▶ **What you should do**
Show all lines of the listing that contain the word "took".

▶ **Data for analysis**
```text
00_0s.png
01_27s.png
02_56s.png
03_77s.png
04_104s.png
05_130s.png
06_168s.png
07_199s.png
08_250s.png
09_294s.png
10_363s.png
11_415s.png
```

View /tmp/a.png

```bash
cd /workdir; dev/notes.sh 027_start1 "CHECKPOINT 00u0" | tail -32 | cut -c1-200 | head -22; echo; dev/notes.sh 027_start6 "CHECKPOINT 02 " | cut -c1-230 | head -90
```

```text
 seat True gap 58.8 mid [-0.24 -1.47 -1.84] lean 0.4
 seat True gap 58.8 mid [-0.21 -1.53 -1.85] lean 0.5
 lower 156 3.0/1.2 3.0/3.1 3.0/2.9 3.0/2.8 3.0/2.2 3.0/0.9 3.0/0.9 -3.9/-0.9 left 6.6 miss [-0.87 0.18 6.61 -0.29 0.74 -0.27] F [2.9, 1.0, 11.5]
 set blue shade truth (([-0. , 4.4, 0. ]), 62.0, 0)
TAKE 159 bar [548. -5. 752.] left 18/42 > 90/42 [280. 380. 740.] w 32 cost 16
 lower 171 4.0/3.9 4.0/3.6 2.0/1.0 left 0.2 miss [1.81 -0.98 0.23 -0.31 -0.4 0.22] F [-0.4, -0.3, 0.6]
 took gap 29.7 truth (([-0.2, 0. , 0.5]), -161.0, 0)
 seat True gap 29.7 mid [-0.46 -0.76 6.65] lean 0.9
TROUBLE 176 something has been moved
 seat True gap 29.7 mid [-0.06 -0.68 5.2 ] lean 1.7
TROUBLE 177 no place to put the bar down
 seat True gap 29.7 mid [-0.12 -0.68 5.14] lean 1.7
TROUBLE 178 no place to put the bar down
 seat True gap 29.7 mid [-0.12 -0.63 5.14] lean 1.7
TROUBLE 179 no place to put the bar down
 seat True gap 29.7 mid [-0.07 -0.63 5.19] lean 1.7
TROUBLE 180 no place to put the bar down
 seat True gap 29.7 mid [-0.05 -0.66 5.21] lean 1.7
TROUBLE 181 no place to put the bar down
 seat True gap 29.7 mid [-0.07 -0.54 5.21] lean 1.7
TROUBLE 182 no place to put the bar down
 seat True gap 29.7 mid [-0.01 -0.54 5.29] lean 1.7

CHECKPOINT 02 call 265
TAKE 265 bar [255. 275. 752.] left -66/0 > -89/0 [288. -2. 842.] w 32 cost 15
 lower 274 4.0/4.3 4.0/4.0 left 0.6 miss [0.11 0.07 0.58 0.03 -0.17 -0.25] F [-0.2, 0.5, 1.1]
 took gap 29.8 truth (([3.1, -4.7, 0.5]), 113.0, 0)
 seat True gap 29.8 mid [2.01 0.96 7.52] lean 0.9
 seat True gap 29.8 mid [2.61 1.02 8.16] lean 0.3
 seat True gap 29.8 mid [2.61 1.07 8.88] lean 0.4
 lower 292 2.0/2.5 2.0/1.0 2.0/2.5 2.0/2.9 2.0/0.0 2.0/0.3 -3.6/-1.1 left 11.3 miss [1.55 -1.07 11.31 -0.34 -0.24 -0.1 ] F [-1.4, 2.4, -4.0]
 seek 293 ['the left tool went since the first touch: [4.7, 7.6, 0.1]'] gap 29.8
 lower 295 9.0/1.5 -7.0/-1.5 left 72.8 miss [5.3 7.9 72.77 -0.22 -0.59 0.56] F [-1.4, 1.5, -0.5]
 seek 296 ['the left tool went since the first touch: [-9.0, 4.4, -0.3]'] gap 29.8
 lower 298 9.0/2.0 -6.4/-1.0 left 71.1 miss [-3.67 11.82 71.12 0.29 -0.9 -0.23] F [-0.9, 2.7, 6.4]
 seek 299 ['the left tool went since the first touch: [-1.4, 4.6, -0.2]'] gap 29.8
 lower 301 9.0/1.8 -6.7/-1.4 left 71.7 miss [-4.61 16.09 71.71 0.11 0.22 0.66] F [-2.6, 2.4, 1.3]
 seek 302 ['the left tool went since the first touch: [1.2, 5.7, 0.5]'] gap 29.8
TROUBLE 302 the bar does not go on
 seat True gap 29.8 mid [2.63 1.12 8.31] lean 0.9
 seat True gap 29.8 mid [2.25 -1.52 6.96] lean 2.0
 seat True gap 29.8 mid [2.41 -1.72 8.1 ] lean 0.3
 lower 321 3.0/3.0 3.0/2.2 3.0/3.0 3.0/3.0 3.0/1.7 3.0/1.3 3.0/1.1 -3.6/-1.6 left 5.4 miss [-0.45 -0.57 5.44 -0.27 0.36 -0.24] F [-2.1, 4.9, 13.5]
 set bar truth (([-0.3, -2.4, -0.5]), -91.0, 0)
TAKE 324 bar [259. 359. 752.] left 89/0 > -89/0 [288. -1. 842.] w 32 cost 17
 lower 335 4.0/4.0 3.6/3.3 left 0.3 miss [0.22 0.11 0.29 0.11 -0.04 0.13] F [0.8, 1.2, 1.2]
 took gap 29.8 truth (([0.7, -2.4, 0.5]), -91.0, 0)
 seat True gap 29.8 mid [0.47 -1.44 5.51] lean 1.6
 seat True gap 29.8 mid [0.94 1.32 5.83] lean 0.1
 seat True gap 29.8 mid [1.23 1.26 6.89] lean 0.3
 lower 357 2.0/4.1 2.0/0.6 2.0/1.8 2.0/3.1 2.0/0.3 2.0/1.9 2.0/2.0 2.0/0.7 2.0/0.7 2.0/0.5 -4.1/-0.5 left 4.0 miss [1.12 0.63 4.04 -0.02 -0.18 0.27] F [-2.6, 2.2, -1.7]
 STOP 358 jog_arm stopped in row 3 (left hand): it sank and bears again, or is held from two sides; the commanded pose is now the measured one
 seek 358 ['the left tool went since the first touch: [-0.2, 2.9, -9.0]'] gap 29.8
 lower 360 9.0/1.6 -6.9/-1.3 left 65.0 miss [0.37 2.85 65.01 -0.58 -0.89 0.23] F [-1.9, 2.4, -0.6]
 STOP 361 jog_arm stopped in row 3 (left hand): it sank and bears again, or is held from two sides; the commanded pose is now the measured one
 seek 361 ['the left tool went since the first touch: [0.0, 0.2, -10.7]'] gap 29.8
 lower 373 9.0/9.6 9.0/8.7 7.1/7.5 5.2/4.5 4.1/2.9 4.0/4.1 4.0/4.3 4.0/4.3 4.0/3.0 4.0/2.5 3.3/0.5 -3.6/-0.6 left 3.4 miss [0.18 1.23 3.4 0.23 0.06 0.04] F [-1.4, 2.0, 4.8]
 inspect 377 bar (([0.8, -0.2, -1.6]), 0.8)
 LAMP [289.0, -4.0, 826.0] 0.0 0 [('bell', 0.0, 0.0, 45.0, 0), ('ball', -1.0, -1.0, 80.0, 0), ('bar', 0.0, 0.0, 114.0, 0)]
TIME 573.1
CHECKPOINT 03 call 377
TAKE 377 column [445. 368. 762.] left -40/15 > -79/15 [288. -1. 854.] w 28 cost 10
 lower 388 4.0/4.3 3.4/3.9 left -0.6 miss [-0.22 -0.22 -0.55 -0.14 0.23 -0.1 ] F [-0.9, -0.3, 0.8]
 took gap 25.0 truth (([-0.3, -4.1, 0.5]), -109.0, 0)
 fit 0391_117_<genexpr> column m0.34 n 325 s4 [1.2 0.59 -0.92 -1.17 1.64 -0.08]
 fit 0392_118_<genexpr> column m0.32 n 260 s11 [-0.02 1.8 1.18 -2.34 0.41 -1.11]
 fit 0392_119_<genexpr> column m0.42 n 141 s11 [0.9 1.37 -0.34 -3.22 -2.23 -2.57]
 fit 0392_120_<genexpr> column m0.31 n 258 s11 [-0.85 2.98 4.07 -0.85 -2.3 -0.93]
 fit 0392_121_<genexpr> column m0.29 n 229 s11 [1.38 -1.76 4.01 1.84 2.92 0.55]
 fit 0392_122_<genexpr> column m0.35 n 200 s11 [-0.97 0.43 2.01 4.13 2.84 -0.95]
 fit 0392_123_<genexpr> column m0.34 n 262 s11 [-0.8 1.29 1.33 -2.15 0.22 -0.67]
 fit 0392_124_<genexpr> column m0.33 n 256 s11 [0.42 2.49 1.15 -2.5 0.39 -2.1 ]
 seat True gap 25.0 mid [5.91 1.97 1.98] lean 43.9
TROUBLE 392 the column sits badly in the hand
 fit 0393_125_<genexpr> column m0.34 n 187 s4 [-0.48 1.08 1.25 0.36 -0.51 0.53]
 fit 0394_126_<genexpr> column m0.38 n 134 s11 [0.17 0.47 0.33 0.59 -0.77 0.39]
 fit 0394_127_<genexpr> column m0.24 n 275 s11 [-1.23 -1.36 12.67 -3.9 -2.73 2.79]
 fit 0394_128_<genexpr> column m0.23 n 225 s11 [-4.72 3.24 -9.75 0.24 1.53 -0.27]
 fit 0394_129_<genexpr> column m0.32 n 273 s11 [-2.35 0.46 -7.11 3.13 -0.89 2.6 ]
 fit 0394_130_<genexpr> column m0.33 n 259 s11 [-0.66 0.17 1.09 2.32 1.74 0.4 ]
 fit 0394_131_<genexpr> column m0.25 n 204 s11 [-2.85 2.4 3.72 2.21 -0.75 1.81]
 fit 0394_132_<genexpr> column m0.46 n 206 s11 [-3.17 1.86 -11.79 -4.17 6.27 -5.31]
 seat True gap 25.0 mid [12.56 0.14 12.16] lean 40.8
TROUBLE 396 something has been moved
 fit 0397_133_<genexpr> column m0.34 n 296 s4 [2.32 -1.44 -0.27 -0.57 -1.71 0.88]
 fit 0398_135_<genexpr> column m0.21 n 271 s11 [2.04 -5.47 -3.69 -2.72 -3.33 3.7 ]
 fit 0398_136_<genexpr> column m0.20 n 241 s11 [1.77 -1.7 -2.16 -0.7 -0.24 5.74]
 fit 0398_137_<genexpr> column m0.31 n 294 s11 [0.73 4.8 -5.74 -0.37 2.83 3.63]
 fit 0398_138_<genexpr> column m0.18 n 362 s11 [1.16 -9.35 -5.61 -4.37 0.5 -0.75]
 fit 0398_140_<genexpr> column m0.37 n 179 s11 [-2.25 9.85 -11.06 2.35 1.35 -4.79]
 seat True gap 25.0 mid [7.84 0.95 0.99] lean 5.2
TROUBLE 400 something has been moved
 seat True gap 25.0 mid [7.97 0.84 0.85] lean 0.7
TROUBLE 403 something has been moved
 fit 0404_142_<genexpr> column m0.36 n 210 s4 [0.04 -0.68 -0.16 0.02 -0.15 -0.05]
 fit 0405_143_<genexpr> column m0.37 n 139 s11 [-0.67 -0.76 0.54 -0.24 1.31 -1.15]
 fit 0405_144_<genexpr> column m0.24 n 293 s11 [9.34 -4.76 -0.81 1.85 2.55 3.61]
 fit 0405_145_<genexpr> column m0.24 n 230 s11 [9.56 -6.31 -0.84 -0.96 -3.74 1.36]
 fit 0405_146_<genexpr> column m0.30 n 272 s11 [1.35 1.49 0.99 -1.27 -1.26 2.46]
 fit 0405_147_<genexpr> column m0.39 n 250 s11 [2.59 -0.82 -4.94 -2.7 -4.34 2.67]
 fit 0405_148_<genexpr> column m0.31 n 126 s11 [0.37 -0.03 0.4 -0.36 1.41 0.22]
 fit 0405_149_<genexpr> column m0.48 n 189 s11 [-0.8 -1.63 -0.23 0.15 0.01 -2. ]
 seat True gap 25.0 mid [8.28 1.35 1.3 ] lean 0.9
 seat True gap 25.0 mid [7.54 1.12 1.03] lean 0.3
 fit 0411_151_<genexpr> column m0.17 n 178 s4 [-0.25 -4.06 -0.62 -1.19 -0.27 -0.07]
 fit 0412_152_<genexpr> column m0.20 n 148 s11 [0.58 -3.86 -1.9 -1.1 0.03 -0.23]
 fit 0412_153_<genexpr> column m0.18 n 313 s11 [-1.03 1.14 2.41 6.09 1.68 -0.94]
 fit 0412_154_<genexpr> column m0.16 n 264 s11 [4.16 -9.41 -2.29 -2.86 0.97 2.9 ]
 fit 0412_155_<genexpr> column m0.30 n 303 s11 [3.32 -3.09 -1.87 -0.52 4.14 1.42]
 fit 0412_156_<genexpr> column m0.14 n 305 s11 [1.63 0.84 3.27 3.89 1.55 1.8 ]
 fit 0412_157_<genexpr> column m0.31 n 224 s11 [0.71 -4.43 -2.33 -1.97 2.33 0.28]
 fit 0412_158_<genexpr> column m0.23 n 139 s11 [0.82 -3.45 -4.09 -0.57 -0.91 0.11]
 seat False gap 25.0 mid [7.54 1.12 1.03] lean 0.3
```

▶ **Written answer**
 took gap 29.7 truth (([-0.2, 0. , 0.5]), -161.0, 0)
 took gap 29.8 truth (([3.1, -4.7, 0.5]), 113.0, 0)
 took gap 29.8 truth (([0.7, -2.4, 0.5]), -91.0, 0)
 took gap 25.0 truth (([-0.3, -4.1, 0.5]), -109.0, 0)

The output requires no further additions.